U.S. financial markets have been roiled in recent weeks by these
developments, which have triggered a reduction in demand for risky assets:
Broad equity market indexes have declined, and implied volatility has risen
considerably. Treasury yields have fallen as much as 50 basis points since late
April, primarily as a result of safe-haven flows that boosted the demand for
Treasury securities. Corporate spreads have widened over the same period, and
some issuance of corporate bonds has been postponed, especially by
speculative-grade issuers.
 In response to these concerns, European leaders have put in place a number
of strong measures. Countries under stress have committed to address their
fiscal problems. A major assistance package has been established jointly by the
European Union (EU) and the International Monetary Fund (IMF) for Greece. To
backstop near-term financing needs of its members more generally, the EU has
established a European Financial Stabilization Mechanism with up to 500 billion
euros in funding, which could be used in tandem with significant bilateral
support from the IMF. EU leaders are also discussing proposals to tighten
surveillance of members' fiscal performance and improve the design of the EU's
fiscal support mechanisms.
 In addition, to address strains in European financial markets, the European
Central Bank (ECB) has begun purchasing debt securities in markets that it sees
as malfunctioning, and has resumed auctions of three- and six-month loans of
euros in unlimited quantities to borrowers with appropriate collateral. To help
ease strains in U.S. dollar funding markets, the Federal Reserve has
reestablished temporary U.S. dollar liquidity swap lines with the ECB and other
major central banks. To date, drawings under these swap lines remain quite
limited and far below their peaks reached at the height of the financial crisis
in late 2008, but they are nevertheless providing an important backstop for the
functioning of dollar funding markets.
 More generally, our ongoing international cooperation sends an important
signal to global financial markets that we will take the actions necessary to
ensure stability and continued economic recovery.
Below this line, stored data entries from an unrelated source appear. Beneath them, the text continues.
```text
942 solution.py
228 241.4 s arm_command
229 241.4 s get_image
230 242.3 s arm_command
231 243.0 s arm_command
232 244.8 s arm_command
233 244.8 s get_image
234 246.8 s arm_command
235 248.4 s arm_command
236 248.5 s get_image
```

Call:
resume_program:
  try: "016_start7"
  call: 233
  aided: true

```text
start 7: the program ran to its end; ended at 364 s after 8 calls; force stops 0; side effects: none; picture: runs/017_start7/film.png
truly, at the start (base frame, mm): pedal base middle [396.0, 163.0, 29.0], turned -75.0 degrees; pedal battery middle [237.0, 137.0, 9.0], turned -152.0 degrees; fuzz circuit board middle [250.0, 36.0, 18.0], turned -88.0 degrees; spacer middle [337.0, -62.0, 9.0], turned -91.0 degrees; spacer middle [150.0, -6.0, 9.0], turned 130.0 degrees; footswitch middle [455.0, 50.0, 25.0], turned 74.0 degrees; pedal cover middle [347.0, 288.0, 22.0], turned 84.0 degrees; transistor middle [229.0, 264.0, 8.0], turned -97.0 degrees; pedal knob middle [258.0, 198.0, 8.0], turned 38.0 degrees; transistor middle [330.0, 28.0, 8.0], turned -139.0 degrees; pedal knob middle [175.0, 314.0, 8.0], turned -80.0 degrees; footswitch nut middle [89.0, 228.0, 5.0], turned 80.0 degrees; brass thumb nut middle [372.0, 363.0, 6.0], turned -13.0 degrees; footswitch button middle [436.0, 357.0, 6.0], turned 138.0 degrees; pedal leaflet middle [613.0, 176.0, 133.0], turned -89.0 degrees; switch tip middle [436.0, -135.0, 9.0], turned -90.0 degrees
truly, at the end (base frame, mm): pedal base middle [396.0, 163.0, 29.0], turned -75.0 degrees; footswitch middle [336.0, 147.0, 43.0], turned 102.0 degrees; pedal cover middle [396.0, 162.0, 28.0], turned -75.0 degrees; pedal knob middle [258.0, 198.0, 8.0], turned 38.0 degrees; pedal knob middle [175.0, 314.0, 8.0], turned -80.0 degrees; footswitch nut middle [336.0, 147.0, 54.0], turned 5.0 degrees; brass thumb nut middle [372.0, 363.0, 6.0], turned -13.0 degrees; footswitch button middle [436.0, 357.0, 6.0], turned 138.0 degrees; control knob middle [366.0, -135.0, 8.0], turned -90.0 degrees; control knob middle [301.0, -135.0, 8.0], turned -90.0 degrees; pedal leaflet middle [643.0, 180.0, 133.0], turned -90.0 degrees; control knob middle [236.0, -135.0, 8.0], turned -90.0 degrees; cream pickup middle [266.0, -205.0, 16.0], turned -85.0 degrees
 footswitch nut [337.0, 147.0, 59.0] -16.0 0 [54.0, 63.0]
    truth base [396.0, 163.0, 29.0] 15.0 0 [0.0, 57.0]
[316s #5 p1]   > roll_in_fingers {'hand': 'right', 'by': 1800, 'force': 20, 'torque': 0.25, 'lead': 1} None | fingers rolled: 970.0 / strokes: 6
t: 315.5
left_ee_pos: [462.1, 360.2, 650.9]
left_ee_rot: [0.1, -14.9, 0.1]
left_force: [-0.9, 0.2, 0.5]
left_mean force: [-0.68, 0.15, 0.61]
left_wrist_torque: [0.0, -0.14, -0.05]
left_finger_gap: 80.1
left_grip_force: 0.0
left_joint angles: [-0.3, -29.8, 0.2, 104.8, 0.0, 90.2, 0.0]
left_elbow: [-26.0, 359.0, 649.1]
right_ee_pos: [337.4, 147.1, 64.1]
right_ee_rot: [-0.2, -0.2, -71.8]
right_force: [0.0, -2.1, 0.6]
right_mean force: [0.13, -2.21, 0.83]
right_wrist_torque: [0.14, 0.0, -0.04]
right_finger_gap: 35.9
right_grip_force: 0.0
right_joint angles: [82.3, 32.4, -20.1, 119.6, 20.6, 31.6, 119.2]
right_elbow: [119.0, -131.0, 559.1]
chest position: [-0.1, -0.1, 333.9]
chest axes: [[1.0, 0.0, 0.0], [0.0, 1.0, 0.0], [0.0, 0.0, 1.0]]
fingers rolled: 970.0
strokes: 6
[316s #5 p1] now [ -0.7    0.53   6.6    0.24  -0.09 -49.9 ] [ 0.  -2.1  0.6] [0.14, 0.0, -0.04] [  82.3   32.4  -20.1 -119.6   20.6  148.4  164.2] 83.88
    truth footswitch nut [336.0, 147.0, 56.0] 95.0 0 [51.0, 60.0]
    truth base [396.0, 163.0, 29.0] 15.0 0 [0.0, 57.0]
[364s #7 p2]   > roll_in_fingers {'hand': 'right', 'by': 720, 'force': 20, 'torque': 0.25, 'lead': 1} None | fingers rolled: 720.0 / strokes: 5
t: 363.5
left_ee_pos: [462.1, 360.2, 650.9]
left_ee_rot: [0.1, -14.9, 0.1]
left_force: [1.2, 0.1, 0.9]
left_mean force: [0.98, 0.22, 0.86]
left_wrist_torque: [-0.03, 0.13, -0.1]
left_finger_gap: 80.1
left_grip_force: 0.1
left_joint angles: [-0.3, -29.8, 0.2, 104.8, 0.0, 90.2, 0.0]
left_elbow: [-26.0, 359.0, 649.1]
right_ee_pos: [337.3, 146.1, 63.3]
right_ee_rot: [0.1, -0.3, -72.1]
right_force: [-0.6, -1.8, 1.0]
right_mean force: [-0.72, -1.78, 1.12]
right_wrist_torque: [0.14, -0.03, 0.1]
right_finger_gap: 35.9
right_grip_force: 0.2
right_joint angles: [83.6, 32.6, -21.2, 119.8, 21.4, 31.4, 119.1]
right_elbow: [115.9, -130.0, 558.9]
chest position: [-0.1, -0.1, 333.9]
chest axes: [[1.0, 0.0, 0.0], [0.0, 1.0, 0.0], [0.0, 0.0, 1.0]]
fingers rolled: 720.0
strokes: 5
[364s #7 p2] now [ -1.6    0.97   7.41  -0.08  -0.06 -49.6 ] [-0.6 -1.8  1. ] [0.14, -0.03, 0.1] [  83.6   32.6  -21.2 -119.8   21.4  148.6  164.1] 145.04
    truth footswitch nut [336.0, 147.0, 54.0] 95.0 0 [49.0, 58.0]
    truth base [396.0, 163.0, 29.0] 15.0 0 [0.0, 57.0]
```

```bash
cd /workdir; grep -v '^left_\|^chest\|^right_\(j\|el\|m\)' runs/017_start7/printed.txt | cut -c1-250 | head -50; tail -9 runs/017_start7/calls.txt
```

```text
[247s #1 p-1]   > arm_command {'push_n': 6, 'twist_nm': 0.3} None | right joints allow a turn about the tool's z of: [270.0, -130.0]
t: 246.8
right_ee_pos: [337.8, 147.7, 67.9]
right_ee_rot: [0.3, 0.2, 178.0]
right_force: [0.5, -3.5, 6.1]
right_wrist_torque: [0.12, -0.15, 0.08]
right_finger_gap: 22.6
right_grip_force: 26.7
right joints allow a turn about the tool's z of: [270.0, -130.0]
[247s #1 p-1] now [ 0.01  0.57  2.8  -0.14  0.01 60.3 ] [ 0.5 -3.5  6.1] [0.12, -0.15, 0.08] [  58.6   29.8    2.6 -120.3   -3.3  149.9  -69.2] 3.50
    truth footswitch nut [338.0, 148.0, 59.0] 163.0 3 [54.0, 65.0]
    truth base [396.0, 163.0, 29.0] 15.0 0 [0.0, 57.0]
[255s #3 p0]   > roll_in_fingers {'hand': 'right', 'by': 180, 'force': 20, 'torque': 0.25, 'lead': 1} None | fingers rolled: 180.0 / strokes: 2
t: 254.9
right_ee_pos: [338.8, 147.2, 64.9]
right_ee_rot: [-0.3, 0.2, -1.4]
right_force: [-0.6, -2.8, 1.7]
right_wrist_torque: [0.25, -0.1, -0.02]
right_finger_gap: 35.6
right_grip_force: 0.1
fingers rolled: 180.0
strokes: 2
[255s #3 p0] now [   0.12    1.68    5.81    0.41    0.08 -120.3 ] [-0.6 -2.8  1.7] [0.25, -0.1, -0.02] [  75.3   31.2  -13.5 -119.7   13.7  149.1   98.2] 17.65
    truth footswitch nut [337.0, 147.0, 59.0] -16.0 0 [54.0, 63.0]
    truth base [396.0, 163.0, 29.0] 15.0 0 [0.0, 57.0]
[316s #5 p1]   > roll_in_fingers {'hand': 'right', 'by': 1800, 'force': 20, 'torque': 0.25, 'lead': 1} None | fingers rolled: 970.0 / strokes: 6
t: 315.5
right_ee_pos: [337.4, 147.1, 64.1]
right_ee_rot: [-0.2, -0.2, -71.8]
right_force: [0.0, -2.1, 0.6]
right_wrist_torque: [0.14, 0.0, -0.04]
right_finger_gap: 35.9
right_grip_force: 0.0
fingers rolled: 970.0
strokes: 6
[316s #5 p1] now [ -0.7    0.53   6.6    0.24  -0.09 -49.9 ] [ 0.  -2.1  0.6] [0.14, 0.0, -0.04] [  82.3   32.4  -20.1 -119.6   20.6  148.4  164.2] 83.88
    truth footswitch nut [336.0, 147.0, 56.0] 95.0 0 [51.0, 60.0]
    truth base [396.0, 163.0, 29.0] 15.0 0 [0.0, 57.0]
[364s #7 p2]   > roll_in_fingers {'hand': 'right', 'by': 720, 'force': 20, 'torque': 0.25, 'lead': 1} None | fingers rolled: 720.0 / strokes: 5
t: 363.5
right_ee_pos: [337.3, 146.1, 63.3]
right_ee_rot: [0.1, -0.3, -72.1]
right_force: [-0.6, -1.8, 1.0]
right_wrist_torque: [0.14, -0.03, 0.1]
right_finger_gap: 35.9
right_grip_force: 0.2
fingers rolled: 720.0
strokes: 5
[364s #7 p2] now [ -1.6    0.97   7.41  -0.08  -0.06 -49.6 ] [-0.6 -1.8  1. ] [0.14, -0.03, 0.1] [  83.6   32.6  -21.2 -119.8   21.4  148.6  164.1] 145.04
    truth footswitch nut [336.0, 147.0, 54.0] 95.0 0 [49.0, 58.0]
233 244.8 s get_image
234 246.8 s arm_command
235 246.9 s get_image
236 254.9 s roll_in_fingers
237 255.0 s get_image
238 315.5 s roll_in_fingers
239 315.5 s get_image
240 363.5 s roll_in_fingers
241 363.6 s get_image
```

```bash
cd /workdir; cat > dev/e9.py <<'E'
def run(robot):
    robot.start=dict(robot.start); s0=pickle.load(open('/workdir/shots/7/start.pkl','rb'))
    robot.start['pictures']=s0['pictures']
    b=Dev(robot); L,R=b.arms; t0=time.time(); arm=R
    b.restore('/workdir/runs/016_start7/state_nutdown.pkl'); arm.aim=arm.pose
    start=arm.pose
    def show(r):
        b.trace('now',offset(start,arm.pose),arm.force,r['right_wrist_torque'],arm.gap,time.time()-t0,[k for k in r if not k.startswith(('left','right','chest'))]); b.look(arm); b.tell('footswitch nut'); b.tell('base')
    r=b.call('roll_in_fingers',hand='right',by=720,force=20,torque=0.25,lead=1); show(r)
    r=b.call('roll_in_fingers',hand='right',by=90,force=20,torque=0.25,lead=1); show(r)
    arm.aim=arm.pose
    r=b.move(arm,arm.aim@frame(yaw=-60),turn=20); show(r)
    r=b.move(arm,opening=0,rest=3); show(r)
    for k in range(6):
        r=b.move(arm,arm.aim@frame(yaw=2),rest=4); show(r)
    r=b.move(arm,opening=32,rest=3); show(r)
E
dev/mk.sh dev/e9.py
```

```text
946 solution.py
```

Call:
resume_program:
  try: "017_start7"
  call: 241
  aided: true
 The actions taken by European leaders represent a firm commitment to
resolve the prevailing stresses and restore market confidence and stability. If
markets continue to stabilize, then the effects of the crisis on economic
growth in the United States seem likely to be modest.
 Although the recent fall in equity prices and weaker economic prospects in
Europe will leave some imprint on the U.S. economy, offsetting factors include
declines in interest rates on Treasury bonds and home mortgages as well as
lower prices for oil and some other globally traded commodities. The Federal
Reserve will remain highly attentive to developments abroad and to their
potential effects on the U.S. economy.
Fiscal Sustainability
 Ongoing developments in Europe point to the importance of maintaining sound
government finances. In many ways, the United States enjoys a uniquely favored
position. Our economy is large, diversified, and flexible; our financial
markets are deep and liquid; and, as I have mentioned, in the midst of
financial turmoil, global investors have viewed Treasury securities as a safe
haven. Nevertheless, history makes clear that failure to achieve fiscal
sustainability will, over time, sap the nation's economic vitality, reduce our
living standards, and greatly increase the risk of economic and financial
instability.
 Our nation's fiscal position has deteriorated appreciably since the onset
of the financial crisis and the recession. The exceptional increase in the
deficit has in large part reflected the effects of the weak economy on tax
revenues and spending, along with the necessary policy actions taken to ease
the recession and steady financial markets. As the economy and financial
markets continue to recover, and as the actions taken to provide economic
stimulus and promote financial stability are phased out, the budget deficit
should narrow over the next few years.
 Even after economic and financial conditions have returned to normal,
however, in the absence of further policy actions, the federal budget appears
to be on an unsustainable path. A variety of projections that extrapolate
current policies and make plausible assumptions about the future evolution of
the economy show a structural budget gap that is both large relative to the
size of the economy and increasing over time.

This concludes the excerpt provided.